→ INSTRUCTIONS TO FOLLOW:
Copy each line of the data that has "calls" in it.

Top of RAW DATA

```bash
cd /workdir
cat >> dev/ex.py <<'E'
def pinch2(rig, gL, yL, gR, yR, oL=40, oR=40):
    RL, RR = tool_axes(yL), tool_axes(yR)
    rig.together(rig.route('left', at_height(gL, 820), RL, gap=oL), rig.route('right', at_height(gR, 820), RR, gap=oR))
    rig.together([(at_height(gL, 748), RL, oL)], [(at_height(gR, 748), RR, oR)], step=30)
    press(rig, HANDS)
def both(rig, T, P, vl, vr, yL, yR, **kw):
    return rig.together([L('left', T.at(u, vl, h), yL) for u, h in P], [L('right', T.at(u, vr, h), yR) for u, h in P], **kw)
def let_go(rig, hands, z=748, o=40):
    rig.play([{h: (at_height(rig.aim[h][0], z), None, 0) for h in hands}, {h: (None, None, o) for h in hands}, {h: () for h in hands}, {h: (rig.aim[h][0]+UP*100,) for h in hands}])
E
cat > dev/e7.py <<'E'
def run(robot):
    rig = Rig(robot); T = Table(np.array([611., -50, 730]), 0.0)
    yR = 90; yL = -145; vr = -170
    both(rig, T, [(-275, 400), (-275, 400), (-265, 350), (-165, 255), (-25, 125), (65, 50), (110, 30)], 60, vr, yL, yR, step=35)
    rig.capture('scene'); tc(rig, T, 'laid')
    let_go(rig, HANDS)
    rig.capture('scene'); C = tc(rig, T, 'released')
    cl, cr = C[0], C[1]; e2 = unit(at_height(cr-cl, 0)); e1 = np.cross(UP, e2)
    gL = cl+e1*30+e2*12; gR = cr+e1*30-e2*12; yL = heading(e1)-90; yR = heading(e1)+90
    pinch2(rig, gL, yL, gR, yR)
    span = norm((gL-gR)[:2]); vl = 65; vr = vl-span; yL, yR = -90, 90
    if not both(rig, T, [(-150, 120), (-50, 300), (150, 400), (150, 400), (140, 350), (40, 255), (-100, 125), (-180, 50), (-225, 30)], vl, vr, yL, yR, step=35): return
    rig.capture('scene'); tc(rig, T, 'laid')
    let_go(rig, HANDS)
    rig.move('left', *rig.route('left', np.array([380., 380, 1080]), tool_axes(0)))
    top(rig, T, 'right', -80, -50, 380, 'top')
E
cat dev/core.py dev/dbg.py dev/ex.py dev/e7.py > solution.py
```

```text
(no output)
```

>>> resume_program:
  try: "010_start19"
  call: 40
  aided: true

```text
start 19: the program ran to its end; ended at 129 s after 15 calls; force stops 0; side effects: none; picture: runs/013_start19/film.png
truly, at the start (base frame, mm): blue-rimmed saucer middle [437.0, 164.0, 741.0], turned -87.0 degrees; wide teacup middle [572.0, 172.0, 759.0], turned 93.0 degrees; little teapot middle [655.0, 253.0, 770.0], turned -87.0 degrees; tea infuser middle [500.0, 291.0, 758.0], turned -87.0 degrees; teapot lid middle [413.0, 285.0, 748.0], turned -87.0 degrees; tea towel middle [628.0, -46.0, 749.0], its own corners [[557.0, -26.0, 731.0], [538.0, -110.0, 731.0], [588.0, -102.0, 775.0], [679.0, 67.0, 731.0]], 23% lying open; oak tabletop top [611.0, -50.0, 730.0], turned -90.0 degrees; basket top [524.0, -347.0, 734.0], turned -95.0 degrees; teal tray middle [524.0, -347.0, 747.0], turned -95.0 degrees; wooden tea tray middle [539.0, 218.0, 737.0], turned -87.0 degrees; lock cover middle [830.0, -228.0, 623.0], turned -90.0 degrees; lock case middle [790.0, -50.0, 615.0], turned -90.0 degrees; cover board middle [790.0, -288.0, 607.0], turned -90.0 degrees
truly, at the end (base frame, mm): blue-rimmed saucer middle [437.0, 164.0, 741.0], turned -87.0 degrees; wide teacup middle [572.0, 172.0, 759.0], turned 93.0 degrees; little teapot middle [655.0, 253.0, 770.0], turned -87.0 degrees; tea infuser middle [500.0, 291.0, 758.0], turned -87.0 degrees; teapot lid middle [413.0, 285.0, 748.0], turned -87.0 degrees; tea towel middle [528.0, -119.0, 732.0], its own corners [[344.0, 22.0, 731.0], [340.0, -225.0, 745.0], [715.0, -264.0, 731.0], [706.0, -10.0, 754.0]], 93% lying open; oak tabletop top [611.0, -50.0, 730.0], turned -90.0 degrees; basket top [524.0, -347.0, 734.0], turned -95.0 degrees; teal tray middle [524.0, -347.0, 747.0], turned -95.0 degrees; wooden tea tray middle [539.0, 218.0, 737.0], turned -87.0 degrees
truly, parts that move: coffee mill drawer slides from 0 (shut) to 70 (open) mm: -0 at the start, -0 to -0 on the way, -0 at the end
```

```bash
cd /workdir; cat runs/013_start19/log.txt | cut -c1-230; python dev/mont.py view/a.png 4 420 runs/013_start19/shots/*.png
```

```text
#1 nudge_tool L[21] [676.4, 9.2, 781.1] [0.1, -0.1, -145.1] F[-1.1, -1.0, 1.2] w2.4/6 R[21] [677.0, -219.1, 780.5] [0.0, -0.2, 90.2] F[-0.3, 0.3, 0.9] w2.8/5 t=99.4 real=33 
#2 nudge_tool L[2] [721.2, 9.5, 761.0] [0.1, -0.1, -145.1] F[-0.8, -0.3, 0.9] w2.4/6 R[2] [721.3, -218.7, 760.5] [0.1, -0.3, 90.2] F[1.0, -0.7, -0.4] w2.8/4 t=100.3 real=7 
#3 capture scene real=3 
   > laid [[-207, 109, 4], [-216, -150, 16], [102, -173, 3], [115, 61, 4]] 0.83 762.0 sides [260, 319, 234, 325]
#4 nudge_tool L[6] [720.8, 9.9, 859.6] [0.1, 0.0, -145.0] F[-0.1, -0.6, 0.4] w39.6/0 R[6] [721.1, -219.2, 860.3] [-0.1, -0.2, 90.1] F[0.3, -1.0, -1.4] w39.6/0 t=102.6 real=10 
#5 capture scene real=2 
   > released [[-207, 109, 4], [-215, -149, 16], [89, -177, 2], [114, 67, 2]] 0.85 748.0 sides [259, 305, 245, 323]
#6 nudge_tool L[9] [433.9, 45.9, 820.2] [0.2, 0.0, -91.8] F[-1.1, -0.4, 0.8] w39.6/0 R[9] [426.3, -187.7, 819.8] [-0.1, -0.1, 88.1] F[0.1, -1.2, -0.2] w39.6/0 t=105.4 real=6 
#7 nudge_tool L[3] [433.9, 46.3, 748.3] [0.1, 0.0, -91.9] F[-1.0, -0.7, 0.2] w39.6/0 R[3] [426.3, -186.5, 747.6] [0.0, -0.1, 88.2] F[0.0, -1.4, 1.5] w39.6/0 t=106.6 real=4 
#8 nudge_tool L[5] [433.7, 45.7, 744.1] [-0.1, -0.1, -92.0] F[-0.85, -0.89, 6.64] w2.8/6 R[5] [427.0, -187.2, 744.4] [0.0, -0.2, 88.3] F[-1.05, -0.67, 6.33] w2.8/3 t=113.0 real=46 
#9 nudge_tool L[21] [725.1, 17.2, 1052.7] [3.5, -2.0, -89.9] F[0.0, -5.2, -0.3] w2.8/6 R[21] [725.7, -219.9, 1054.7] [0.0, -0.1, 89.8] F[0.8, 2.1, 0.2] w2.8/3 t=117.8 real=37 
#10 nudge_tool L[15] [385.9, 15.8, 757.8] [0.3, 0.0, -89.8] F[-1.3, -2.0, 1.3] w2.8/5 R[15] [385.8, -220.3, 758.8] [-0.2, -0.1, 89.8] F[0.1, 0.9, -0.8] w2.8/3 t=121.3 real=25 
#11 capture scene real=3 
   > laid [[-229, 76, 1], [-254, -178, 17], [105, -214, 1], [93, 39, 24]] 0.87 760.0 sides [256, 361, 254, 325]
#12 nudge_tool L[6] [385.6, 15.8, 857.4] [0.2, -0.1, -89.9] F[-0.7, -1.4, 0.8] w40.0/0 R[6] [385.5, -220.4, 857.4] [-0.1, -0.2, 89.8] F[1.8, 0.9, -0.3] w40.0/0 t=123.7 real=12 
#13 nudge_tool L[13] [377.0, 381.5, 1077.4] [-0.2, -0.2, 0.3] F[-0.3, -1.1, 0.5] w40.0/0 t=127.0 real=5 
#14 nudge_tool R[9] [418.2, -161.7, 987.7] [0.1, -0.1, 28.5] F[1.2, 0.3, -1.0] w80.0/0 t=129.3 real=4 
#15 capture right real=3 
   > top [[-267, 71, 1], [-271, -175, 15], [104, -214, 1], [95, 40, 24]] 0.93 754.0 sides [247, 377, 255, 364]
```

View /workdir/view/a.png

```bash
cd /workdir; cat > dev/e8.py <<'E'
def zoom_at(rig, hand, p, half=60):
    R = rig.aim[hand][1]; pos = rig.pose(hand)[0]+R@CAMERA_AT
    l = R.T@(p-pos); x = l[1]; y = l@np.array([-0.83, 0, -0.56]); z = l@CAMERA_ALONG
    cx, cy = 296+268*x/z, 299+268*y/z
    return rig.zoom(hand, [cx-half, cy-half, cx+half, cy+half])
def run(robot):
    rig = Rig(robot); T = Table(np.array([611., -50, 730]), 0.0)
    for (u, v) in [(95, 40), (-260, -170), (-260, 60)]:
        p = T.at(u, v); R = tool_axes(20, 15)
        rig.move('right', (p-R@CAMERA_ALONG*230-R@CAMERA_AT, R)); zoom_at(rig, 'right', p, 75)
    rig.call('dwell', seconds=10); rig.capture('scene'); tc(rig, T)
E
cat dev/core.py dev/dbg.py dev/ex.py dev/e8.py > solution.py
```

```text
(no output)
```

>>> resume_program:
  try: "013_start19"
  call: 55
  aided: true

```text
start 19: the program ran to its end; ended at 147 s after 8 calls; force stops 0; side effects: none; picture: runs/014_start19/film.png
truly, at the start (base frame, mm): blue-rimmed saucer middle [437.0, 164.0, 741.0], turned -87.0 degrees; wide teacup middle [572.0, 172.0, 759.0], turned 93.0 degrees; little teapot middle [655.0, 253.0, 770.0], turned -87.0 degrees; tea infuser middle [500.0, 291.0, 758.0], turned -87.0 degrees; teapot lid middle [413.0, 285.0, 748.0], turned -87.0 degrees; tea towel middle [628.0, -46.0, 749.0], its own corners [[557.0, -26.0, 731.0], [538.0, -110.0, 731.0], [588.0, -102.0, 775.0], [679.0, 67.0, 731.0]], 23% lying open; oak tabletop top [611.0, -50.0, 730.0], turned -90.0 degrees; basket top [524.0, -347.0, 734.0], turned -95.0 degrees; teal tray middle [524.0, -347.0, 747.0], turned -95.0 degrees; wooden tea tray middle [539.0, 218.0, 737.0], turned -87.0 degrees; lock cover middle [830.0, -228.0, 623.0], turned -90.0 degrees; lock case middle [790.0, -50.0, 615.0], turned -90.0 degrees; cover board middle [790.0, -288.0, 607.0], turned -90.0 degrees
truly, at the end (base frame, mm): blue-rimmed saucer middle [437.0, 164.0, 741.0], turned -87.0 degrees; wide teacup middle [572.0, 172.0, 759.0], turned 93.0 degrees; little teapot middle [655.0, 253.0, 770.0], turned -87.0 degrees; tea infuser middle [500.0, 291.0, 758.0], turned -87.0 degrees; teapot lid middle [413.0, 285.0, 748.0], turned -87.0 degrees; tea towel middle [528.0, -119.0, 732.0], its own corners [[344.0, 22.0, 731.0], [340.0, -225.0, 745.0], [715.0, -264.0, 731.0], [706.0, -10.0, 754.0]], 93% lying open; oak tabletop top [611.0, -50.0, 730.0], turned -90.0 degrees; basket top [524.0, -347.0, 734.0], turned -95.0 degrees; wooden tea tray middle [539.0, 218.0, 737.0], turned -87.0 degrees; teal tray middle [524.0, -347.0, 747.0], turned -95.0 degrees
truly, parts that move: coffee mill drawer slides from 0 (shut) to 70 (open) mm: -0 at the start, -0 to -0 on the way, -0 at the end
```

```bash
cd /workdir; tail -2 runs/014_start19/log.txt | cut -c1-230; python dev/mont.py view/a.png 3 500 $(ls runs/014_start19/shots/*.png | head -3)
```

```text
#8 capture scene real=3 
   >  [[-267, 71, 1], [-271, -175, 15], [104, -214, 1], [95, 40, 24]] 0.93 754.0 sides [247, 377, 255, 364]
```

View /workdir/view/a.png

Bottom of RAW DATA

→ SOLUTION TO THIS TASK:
start 19: the program ran to its end; ended at 129 s after 15 calls; force stops 0; side effects: none; picture: runs/013_start19/film.png
start 19: the program ran to its end; ended at 147 s after 8 calls; force stops 0; side effects: none; picture: runs/014_start19/film.png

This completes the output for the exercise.